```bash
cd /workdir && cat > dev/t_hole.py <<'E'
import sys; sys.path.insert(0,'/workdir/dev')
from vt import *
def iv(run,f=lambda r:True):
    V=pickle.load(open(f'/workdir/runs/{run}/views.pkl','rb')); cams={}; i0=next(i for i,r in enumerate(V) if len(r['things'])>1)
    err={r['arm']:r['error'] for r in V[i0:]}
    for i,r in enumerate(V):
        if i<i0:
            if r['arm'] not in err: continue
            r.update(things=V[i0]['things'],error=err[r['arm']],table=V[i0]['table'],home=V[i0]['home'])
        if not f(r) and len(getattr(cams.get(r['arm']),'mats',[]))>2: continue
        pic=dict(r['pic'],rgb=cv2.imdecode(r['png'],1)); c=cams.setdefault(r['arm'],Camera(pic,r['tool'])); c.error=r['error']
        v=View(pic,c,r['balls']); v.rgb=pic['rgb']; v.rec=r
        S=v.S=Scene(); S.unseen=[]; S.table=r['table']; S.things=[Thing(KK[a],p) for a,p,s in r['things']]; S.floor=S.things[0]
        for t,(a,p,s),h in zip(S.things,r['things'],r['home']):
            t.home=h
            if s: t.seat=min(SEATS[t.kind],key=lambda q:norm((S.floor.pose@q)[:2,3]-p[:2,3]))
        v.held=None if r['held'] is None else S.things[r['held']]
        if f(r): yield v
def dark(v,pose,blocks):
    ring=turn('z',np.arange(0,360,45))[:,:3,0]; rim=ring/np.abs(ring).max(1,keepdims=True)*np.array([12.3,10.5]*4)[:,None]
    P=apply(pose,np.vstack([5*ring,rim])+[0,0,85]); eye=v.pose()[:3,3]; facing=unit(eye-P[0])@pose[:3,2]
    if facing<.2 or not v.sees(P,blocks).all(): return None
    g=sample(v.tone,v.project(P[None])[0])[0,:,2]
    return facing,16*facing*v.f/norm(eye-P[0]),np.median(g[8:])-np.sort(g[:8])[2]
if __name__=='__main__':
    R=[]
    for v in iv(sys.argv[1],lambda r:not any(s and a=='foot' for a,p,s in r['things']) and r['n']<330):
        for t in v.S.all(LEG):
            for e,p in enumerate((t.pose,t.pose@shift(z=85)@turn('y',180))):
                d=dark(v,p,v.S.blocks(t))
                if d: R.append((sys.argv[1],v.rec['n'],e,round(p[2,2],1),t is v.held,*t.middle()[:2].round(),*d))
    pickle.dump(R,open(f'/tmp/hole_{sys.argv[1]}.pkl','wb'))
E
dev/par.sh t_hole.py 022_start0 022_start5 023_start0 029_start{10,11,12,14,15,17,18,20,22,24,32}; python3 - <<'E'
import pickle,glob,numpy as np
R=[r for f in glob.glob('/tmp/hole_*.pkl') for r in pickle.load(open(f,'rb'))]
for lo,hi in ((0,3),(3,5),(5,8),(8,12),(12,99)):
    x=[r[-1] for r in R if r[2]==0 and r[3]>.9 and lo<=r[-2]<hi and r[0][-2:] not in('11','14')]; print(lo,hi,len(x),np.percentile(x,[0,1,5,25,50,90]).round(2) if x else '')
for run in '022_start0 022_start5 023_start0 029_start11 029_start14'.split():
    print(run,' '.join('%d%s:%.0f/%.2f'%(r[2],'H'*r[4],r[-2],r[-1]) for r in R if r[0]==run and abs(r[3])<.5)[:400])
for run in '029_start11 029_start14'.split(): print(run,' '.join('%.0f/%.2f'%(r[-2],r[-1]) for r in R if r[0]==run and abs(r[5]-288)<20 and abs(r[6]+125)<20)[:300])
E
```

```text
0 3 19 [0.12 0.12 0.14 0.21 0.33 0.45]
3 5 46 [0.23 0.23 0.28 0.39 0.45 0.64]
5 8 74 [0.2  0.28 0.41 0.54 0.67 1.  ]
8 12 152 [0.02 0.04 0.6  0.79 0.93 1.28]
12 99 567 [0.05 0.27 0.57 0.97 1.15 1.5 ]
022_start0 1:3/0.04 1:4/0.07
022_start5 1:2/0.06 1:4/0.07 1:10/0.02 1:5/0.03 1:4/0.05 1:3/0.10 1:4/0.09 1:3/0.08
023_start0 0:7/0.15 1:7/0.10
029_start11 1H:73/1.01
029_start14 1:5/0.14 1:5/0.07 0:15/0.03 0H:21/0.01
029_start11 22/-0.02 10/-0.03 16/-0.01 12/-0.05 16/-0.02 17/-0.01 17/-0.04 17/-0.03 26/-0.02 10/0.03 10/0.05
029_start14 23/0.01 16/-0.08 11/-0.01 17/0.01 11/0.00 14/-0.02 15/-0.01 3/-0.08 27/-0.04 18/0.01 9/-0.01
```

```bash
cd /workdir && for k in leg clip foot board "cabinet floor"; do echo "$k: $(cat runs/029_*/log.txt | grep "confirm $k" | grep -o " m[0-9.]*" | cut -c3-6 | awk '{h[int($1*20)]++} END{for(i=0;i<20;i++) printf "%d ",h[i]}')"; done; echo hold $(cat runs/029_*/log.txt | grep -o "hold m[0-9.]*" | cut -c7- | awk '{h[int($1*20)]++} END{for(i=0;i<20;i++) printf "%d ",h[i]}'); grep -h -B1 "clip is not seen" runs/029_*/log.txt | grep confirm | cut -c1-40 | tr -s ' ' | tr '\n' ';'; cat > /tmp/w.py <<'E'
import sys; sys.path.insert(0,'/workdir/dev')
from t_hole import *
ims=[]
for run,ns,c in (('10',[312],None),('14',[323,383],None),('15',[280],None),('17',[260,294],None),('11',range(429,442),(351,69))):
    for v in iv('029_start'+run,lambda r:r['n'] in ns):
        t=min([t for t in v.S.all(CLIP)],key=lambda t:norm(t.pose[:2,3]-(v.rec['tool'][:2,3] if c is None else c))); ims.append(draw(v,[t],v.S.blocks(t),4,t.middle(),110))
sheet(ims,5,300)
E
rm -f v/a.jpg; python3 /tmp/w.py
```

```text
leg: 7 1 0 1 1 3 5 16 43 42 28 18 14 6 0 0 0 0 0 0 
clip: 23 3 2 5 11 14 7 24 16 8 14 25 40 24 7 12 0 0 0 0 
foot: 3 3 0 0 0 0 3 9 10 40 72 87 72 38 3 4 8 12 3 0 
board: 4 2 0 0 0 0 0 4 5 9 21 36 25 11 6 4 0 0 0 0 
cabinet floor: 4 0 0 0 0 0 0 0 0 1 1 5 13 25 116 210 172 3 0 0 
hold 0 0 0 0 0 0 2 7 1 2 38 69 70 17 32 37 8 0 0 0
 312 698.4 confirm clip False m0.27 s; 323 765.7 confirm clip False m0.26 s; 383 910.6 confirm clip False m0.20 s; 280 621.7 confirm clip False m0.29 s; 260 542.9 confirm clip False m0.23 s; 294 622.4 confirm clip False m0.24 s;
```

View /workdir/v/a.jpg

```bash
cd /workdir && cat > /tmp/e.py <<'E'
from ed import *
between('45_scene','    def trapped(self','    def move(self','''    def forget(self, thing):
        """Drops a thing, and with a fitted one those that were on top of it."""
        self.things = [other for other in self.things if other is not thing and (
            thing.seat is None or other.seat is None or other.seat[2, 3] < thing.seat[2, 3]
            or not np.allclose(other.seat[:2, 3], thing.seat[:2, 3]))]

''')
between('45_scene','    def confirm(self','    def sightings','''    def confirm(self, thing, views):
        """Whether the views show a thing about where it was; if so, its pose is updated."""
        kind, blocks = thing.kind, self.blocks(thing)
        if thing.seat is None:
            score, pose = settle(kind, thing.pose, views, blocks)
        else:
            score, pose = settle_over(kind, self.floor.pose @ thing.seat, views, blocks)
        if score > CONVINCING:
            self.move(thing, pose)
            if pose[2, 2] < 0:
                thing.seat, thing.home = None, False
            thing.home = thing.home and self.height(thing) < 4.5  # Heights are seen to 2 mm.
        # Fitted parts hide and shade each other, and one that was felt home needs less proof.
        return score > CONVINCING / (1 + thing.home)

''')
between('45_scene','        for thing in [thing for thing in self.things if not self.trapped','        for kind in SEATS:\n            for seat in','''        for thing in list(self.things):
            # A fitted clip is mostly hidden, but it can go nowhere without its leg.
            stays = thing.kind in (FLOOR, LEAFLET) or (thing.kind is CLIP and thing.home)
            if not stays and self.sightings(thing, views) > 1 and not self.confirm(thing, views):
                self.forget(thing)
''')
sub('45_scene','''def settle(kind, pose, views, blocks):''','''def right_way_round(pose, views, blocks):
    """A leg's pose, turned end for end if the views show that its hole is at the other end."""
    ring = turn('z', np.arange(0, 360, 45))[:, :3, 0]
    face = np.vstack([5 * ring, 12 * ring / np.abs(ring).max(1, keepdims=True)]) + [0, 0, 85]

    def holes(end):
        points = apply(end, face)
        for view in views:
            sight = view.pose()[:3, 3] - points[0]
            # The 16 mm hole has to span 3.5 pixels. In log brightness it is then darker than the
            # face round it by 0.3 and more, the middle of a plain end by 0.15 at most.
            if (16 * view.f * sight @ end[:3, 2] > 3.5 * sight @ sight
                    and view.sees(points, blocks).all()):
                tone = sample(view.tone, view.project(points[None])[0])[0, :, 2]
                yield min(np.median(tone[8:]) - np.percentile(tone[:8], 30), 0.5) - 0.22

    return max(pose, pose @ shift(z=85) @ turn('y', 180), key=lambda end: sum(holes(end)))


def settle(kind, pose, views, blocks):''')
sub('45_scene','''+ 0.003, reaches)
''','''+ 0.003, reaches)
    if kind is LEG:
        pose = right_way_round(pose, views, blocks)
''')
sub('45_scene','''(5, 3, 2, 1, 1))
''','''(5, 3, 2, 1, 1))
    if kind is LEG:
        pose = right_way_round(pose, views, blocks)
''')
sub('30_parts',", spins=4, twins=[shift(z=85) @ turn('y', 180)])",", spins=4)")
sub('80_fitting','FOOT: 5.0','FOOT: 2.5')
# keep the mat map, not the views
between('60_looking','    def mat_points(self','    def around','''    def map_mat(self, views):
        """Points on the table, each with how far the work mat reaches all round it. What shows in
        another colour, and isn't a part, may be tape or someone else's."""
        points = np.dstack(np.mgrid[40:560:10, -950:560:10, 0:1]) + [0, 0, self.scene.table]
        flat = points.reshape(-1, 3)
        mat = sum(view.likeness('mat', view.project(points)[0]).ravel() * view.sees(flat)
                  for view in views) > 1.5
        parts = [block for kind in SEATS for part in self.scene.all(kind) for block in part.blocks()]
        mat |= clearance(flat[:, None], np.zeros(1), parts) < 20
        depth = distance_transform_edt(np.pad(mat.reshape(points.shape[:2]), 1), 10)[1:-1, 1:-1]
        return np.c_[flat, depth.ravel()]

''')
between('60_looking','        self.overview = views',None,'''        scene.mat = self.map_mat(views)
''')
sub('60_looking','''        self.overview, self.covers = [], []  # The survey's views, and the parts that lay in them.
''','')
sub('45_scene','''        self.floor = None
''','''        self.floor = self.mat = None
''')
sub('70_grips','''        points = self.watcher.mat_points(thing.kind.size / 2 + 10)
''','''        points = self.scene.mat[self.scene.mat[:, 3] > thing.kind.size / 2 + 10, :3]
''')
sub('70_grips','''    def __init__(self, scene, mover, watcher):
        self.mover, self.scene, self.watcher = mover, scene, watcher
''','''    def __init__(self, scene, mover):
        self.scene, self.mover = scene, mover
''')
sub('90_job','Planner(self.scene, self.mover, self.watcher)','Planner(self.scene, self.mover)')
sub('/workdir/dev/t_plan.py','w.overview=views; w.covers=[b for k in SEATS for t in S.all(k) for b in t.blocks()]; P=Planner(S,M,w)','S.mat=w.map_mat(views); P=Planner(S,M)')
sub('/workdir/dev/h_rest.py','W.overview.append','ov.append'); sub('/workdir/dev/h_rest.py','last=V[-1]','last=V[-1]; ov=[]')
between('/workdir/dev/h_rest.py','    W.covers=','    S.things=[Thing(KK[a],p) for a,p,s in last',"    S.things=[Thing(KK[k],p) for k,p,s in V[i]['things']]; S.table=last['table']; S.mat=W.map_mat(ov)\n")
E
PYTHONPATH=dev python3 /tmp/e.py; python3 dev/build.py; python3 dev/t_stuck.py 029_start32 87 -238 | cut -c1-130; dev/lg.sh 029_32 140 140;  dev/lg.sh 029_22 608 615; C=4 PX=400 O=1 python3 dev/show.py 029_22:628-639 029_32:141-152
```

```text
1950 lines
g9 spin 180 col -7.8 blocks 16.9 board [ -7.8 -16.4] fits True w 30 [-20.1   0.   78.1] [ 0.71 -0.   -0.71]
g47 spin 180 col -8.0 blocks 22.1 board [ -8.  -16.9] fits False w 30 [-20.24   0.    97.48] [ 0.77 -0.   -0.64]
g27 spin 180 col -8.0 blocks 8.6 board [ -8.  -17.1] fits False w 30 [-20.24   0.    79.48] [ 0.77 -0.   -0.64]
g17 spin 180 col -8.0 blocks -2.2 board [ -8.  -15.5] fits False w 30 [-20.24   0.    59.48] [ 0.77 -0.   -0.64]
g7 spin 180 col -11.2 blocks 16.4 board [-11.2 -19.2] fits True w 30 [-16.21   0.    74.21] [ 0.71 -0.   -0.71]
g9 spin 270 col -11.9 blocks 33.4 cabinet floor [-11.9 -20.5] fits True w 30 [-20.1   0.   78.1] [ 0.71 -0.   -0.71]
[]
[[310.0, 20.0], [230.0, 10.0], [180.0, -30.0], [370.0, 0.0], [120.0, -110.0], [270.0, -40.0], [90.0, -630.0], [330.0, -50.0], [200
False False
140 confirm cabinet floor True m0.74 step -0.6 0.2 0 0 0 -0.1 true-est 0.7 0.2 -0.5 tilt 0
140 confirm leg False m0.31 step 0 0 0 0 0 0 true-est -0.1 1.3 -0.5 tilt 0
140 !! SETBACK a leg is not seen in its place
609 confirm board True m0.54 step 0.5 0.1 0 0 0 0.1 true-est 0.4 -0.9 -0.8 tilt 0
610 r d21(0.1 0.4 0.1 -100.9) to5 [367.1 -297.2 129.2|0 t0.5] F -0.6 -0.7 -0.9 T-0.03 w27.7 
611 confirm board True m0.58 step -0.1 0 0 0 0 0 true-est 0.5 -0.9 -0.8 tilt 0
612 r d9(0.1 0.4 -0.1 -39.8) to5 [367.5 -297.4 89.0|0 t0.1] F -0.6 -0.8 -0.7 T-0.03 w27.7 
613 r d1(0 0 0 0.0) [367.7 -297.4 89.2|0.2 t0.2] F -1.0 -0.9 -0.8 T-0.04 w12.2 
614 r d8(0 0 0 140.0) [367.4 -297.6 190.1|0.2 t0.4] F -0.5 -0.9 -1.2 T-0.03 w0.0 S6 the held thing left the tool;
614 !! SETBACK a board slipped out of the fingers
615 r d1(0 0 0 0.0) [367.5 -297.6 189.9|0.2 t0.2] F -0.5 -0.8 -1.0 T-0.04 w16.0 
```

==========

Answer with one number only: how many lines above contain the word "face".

3